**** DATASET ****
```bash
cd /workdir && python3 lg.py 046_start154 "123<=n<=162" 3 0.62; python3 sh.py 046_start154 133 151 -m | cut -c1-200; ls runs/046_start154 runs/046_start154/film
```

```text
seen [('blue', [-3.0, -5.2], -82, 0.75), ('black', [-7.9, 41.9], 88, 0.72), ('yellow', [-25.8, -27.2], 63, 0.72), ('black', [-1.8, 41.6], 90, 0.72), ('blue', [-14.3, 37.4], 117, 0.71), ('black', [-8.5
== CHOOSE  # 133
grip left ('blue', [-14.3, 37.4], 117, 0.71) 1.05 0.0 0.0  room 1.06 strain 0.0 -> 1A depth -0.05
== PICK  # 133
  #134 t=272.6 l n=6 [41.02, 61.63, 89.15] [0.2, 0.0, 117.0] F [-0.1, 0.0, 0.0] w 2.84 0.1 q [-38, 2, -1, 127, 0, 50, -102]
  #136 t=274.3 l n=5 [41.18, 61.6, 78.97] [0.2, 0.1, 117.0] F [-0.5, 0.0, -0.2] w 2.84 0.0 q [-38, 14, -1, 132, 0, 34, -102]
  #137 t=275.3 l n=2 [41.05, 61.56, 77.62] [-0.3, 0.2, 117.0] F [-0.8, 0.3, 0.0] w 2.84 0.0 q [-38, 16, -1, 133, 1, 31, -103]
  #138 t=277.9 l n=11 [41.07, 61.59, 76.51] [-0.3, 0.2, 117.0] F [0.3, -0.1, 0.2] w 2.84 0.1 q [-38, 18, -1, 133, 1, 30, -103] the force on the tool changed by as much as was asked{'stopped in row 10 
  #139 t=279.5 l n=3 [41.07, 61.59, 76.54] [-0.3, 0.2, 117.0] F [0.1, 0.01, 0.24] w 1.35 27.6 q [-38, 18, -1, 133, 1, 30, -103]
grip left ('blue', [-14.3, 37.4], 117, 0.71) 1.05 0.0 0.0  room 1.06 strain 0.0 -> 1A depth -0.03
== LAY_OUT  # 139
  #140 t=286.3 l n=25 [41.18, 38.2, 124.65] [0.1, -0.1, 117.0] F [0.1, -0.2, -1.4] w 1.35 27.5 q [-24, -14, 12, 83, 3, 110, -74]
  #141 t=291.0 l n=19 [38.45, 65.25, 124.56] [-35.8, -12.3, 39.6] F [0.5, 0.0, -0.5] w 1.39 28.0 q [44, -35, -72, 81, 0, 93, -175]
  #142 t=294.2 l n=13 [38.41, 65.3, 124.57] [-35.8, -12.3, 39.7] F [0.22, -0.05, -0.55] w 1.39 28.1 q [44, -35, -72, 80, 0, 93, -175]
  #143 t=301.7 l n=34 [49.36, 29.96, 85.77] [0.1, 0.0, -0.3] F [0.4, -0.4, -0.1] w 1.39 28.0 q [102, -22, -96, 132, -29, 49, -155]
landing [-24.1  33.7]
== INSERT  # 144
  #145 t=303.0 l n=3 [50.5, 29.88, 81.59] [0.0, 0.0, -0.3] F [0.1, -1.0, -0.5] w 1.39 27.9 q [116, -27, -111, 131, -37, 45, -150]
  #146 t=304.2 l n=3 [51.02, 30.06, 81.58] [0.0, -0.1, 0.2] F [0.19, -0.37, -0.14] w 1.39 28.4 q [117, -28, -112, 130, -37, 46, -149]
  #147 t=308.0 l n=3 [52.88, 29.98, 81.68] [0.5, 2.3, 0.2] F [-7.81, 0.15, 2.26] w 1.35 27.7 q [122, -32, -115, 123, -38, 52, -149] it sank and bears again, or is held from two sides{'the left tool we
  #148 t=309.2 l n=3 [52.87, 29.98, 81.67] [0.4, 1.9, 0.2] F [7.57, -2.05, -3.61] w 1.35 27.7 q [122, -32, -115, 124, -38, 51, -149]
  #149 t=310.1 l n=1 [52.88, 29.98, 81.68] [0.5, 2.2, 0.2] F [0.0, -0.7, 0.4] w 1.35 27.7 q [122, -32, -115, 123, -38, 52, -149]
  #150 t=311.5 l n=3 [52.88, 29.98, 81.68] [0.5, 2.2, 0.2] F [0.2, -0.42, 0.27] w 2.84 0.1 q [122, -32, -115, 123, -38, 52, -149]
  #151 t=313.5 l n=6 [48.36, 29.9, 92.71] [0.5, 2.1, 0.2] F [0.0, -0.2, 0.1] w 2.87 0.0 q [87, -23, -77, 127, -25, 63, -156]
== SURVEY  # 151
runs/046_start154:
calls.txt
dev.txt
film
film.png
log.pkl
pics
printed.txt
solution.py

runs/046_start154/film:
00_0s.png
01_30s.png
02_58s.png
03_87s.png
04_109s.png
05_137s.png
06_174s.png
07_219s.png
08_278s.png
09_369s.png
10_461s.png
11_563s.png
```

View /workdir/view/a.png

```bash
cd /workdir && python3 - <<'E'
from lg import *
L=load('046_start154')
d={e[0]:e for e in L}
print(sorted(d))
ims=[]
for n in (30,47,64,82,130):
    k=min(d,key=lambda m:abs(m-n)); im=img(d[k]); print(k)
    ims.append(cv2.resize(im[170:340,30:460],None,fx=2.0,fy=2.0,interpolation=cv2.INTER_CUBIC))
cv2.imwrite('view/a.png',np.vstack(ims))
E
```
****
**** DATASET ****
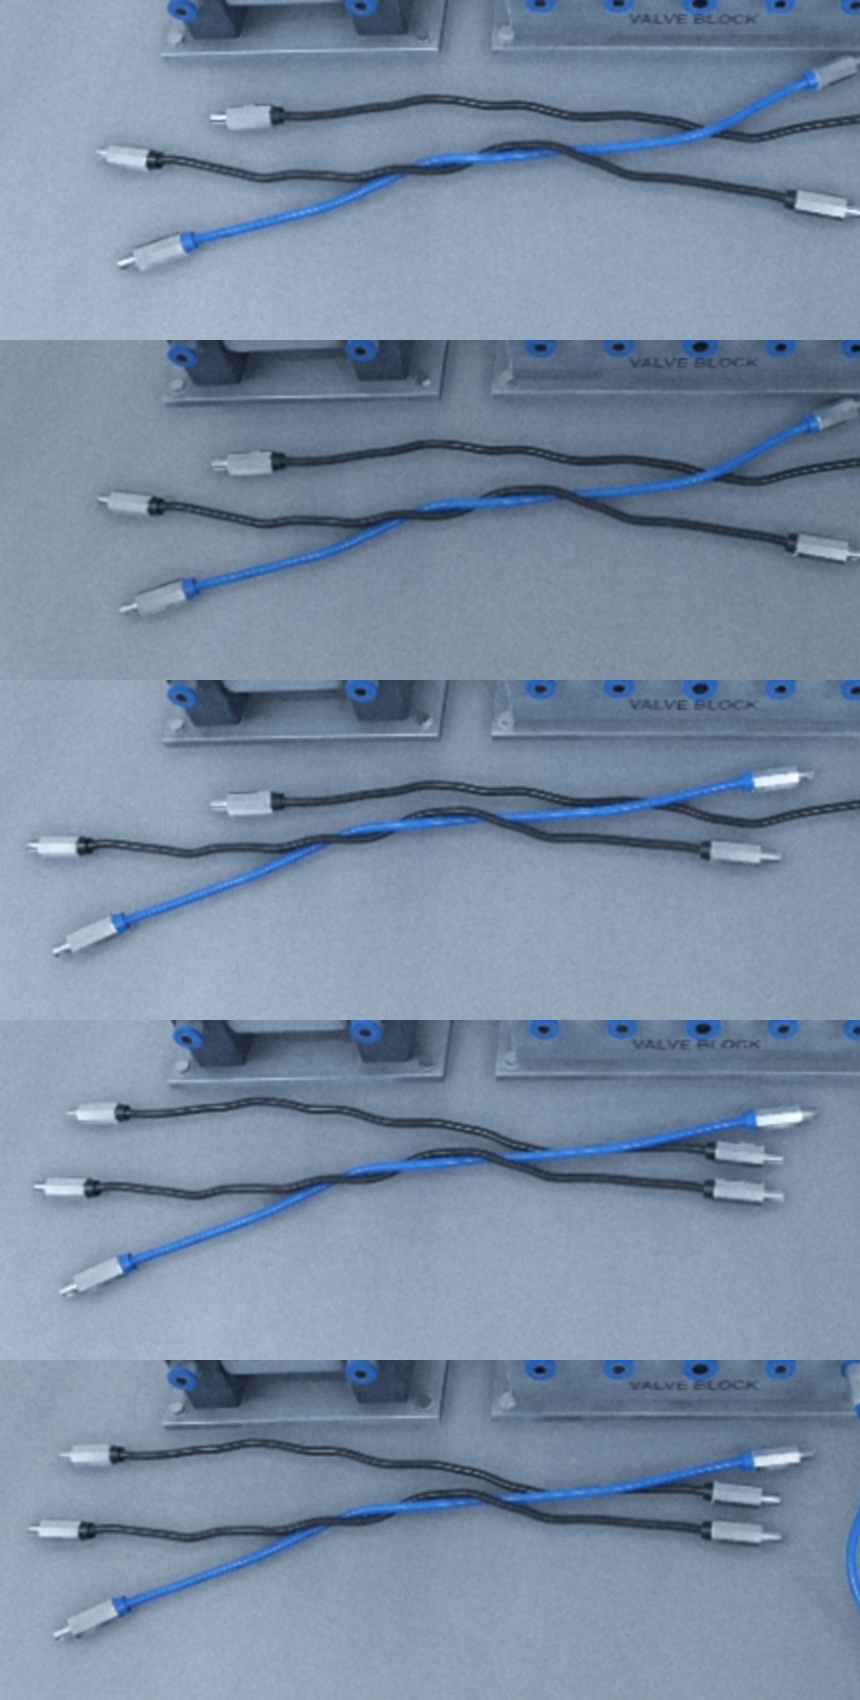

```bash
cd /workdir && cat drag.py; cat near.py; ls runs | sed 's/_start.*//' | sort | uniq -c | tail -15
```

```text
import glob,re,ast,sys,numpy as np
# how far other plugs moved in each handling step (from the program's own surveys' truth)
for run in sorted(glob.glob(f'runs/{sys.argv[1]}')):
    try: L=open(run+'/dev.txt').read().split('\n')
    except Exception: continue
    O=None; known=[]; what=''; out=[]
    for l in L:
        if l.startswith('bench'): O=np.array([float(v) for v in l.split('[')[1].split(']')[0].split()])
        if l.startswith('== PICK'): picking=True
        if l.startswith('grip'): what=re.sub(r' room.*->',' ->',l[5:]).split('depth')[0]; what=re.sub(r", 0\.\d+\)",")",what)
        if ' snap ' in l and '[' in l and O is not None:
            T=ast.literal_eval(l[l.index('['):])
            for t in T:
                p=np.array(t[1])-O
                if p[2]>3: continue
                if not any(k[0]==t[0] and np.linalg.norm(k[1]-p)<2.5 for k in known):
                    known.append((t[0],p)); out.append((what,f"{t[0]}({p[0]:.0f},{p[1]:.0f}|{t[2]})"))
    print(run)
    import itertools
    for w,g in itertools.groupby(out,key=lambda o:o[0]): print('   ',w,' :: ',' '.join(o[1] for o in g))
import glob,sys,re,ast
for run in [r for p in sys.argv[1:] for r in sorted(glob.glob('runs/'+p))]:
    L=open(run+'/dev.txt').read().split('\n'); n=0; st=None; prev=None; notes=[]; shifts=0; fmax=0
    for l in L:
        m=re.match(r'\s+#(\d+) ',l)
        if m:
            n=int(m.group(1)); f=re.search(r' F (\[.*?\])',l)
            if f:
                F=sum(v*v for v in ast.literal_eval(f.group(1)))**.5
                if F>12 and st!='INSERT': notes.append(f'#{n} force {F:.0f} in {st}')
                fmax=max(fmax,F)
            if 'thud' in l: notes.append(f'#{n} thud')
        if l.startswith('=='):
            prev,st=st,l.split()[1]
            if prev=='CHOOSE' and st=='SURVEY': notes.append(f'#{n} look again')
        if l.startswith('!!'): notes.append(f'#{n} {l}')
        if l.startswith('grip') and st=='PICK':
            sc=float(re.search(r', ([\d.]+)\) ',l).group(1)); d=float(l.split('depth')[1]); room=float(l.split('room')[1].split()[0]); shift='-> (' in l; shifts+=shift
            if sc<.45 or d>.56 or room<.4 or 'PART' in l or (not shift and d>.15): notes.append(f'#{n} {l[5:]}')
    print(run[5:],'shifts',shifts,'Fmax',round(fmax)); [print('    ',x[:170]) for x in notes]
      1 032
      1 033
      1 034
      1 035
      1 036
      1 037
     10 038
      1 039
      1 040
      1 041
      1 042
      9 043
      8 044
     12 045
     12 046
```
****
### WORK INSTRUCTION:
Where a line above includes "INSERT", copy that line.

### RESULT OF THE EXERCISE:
== INSERT  # 144
                if F>12 and st!='INSERT': notes.append(f'#{n} force {F:.0f} in {st}')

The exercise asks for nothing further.